Выбрать главу

Одно время Юра держал у себя полуобезьяну — толстого лори, привезенного ему из Вьетнама. Этот большеглазый, пушистый, с удивленно-печальной мордочкой зверек так покорил сердце малаколога, что сумел прожить в его квартире около года. Даже некоторые привычки этого лори не могли омрачить Юрино умиление чудесным подарком. А привычки у зверька были странные. Во-первых, он периодически тщательно смазывал свои нежные уши собственной мочой. Во-вторых, он метил территорию (а его территорией была вся Юрина квартира) собственными экскрементами, которые он к тому же тщательно размазывал по любой гладкой поверхности.

С этими пороками лори Теплов довольно быстро смирился. Но Юра все-таки отдал милого зверька после того, как у лори обнаружилась еще одна особенность.

Лори весь день спал в клетке, а ночью Юра выпускал его погулять. Зверек медленно обследовал и метил всю комнату, находил оставленное ему Юрой угощение — банан, яблоко или булку с молоком, и наконец сытым шел на ночлег — забирался под одеяло Юры и там засыпал на волосатой груди своего хозяина. Утром Юра осторожно переносил сонного лори в клетку, выпускал кота из жилища какаду и шел на работу.

Но вскоре размеренная семейная идиллия Юры была нарушена.
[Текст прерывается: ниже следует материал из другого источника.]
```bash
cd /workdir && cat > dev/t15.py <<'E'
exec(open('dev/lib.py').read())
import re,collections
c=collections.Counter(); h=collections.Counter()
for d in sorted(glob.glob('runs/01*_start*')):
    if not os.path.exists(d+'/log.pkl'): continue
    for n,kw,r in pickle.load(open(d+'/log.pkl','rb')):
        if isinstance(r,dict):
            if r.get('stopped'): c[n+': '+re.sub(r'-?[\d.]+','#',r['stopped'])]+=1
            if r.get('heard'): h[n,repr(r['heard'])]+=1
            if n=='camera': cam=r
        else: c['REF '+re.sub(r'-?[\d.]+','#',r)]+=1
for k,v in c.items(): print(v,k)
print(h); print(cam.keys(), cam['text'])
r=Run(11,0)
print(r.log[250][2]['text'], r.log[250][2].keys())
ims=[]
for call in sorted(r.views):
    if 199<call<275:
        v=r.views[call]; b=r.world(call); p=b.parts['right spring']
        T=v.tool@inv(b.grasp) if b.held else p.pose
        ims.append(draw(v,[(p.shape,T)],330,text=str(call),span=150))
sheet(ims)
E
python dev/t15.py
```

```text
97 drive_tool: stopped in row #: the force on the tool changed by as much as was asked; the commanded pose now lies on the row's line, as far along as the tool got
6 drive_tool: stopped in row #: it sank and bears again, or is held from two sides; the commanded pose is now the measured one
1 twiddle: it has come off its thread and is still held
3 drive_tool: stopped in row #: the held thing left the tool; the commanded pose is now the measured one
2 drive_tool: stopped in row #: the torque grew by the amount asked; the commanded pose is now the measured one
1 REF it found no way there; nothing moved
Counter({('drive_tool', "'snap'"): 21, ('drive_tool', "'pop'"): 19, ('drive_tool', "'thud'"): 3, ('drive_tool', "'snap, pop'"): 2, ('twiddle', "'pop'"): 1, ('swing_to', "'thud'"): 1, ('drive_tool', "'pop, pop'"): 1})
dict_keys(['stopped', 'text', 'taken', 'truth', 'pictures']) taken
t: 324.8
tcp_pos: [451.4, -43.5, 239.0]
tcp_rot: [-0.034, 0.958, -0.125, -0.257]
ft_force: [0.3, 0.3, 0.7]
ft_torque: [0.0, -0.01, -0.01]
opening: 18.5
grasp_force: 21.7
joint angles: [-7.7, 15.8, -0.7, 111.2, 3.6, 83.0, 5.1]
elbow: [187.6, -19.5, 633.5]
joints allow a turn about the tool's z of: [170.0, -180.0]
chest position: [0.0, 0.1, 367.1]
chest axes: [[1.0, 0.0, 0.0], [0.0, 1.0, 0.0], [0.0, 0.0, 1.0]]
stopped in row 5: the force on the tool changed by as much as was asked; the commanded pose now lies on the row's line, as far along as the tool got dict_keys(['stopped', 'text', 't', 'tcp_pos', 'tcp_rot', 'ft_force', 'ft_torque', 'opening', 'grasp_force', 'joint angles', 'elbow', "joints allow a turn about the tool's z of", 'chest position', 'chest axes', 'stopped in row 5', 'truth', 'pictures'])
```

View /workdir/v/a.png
Однажды малаколог уснул, а зверьку все не спалось. Он ворочался на Юриной груди, а потом пробрался к лицу спящего Теплова. Юре в ту ночь снился какой-то волнующий сон и его ресницы подрагивали. Именно их трепет и привлек внимание полуобезьяны. Лори долго смотрел на ресницы, а потом нежными влажными пальчиками осторожно приподнял веко Теплова и своими огромными глазами заглянул в насильно открытое око хозяина. Соседи содрогнулись от ночного крика Теплова, а сам Юра не мог заснуть до утра.

С этого и начался семейный разлад. Юра пытался оставлять зверька на ночь в клетке. Но лори, привыкший спать с Тепловым, жалобно щебетал. Пришлось брать лори в постель. Но раз приобретенная привычка не исчезала и, как только Юра засыпал, зверек крался к лицу специалиста по моллюскам, открывал веко и заглядывал хозяину в глаз.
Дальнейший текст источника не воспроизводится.